Le Maroc a suivi un chemin inverse. Le dirham est resté remarquablement stable, ancré à un panier euro-dollar et encadré par une bande de fluctuation élargie après 2018. Bank Al-Maghrib est intervenue de manière ponctuelle pour lisser des tensions, notamment après la période Covid, lorsque l’appréciation approchait la limite de la bande. L’objectif n’était pas de manipuler un avantage prix artificiel, mais de garantir le maintien du taux de change à l’intérieur de la bande prédéfinie.
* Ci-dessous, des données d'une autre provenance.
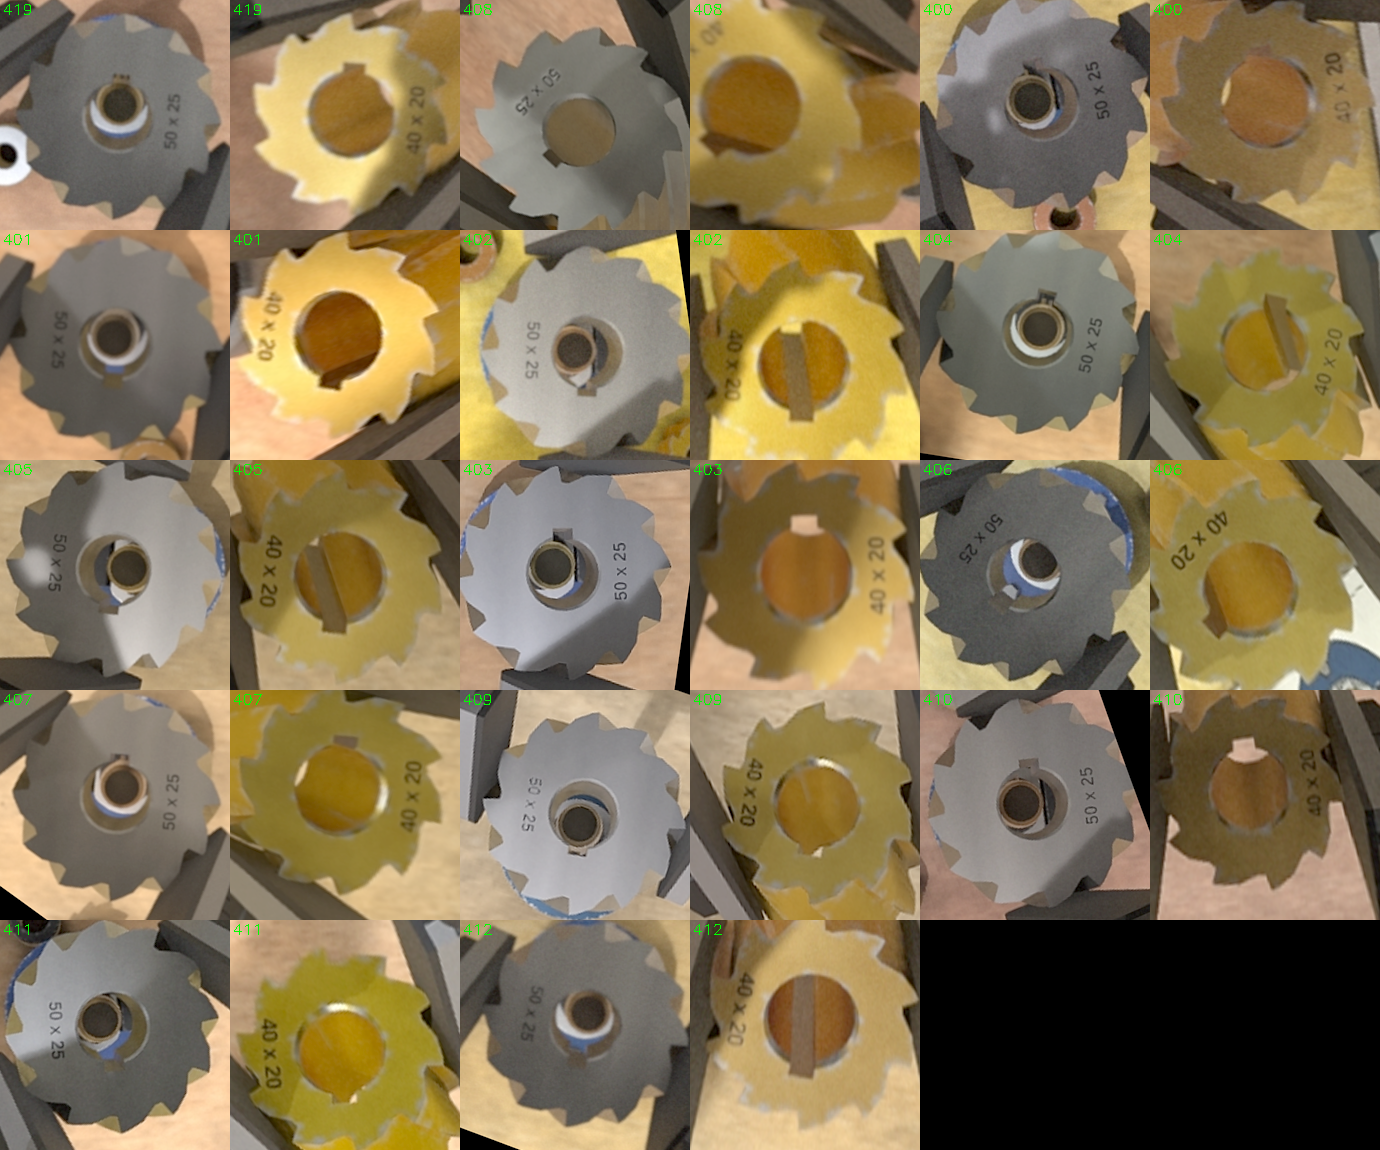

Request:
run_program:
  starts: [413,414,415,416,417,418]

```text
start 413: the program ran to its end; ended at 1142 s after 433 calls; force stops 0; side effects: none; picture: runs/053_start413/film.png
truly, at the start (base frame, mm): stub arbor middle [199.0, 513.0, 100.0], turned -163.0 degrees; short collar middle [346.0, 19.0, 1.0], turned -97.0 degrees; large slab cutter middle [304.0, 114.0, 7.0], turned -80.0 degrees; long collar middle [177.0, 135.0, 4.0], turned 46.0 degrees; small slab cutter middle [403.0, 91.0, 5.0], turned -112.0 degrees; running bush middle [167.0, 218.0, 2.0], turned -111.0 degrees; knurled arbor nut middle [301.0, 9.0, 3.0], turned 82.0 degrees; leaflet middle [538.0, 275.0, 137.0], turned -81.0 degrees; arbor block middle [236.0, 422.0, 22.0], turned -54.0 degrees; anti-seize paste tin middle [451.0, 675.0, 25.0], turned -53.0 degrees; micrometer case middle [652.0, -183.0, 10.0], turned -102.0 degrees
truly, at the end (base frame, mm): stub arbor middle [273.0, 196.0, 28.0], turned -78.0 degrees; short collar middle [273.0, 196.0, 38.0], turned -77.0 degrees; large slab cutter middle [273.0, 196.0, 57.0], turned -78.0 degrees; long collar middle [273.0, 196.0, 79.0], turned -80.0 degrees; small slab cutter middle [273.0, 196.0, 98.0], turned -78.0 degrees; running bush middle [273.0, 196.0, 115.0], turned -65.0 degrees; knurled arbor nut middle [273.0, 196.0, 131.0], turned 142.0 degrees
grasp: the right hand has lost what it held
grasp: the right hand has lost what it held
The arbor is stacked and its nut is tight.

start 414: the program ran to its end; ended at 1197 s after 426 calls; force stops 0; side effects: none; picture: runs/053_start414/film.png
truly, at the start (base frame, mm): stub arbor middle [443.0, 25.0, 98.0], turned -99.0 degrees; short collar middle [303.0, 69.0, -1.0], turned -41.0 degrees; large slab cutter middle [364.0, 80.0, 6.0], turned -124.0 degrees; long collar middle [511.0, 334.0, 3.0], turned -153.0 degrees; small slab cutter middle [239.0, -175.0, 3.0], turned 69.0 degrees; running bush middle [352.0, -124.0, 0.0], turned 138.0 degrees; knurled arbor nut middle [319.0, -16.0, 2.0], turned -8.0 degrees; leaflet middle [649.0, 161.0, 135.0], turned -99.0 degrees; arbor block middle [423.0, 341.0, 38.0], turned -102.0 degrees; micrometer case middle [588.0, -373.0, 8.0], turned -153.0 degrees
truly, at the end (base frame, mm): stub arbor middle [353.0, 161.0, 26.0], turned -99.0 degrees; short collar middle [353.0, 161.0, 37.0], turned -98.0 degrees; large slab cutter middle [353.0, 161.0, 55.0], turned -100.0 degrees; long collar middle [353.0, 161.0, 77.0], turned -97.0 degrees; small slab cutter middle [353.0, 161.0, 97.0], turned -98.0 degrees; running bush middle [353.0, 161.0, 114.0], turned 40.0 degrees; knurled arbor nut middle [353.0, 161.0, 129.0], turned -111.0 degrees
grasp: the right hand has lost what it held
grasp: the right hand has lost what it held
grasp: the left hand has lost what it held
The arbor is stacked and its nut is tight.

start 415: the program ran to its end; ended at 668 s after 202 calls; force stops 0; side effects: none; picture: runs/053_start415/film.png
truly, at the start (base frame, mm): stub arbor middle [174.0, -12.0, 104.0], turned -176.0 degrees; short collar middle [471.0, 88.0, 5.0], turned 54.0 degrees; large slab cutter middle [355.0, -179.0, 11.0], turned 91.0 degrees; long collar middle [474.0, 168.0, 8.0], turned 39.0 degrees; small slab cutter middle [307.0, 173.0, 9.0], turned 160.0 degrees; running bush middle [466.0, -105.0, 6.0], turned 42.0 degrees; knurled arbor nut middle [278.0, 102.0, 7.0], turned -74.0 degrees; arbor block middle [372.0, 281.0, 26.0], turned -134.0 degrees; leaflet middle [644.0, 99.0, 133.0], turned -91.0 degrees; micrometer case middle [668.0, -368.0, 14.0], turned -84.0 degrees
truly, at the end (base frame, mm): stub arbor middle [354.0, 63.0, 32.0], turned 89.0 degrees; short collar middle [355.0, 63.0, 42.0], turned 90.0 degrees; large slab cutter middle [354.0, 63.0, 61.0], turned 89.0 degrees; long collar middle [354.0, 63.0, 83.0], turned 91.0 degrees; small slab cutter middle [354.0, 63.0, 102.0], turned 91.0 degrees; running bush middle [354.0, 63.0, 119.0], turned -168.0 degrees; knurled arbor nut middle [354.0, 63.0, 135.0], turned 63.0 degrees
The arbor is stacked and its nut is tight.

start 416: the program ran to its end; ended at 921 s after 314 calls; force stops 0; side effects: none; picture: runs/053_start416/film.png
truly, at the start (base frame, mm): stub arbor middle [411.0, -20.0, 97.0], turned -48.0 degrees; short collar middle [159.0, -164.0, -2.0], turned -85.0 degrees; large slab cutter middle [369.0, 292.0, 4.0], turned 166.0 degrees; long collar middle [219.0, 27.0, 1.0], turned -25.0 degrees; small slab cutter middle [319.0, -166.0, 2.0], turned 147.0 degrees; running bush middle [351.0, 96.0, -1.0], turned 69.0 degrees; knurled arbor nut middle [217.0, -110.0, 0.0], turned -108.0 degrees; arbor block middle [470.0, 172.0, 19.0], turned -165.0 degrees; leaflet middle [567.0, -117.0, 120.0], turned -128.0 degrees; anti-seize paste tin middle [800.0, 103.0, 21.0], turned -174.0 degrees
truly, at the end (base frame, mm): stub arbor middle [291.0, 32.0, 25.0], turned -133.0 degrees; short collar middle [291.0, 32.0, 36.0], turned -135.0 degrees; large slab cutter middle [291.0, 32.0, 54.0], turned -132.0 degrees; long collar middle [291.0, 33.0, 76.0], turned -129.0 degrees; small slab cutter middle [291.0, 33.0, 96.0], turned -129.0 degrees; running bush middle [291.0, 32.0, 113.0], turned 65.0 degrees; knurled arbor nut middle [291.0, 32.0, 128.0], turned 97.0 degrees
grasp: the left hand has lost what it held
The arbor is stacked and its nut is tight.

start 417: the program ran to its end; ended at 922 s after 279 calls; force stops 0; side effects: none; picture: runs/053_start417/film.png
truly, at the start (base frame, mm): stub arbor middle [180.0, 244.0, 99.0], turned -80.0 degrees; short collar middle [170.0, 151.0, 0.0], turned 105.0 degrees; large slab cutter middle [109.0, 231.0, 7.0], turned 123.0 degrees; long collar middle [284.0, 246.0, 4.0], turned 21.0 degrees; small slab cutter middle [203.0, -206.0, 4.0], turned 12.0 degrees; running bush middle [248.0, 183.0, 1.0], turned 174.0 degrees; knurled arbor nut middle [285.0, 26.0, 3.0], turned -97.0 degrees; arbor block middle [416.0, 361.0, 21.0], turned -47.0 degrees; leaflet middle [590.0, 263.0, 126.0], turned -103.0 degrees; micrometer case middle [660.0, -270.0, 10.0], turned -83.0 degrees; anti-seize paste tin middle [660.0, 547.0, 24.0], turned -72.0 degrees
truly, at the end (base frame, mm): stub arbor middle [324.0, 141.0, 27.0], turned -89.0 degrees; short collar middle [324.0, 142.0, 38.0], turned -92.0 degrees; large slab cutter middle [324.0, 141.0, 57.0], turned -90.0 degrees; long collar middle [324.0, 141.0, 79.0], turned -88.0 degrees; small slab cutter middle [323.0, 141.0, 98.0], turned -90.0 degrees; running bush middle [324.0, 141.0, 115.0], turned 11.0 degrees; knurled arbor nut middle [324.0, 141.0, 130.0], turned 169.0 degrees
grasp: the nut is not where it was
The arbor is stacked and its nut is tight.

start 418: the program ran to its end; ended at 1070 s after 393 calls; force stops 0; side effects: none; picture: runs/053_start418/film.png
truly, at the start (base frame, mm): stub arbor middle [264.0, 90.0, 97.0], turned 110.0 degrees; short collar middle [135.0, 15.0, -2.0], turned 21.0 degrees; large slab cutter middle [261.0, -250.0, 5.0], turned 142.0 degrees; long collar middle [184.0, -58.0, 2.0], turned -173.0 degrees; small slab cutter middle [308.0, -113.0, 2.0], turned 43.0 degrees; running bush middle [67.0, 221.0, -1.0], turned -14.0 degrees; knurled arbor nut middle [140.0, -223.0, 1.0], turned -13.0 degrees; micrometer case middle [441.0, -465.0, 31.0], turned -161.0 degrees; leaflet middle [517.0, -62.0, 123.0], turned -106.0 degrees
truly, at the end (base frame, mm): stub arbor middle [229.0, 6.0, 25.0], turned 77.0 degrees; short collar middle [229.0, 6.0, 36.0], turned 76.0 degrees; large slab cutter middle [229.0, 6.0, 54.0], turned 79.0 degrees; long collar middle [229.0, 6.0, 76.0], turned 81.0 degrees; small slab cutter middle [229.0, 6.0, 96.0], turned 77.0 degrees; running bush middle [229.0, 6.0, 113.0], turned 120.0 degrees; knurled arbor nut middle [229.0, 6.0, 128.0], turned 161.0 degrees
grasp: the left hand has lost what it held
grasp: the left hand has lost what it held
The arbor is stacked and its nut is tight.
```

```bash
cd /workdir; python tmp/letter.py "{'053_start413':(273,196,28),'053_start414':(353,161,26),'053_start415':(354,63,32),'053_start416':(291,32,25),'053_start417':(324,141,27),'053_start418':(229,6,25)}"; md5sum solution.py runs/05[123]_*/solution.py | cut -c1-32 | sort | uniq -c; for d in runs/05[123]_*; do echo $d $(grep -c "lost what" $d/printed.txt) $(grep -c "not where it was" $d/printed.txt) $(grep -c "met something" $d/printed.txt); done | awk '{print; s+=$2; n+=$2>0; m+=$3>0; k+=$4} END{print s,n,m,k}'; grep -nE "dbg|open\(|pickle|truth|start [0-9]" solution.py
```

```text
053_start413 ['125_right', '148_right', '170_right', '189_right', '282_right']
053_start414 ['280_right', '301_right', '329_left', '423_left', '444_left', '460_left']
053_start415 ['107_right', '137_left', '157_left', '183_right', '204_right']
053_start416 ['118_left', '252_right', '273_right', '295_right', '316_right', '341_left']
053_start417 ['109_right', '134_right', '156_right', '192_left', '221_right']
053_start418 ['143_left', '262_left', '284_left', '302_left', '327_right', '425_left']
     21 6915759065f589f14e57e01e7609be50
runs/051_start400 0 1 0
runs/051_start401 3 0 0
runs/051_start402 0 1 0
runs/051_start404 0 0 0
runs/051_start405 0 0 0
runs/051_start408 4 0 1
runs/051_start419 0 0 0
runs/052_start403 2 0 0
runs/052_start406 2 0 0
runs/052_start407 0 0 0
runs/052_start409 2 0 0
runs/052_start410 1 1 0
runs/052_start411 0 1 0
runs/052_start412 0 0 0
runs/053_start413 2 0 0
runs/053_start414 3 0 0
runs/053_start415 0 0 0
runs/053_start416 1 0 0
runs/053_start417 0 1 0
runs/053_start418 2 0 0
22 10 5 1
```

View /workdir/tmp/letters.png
Cette stabilité a ses coûts et ses bénéfices. Elle limite la volatilité importée, protège le pouvoir d’achat et réduit la prime de risque. En revanche, elle ne procure pas le levier immédiat d’une dévaluation compétitive. Pour compenser, il faut progresser là où la monnaie ne peut pas tout faire, en maintenant un coût de l’énergie bas et prévisible, en alignant les salaires réels sur la productivité, en améliorant l’efficacité des chaînes d’approvisionnement, en finançant durablement l’innovation et en encourageant un investissement privé orienté vers la montée en gamme. Cet équilibre permet de transformer la stabilité du change en un avantage structurel plutôt qu’en inertie.

En Turquie, le taux de change effectif réel a fortement reculé au cours de la décennie, offrant aux exportations un avantage-prix important. Cet effet a été amplifié par des investissements productifs, une base industrielle plus mûre et des infrastructures logistiques de haute qualité. C’est cette combinaison entre coût relatif et efficacité structurelle qui fonde la compétitivité des exportations turques.

En Égypte, la dépréciation réelle de la livre a été plus modérée que celle observée en Turquie. Cependant, la compétitivité égyptienne repose davantage sur les facteurs de production, en particulier le coût du travail. Les salaires réels y demeurent très faibles, ce qui compense partiellement la moindre ampleur de la dépréciation monétaire.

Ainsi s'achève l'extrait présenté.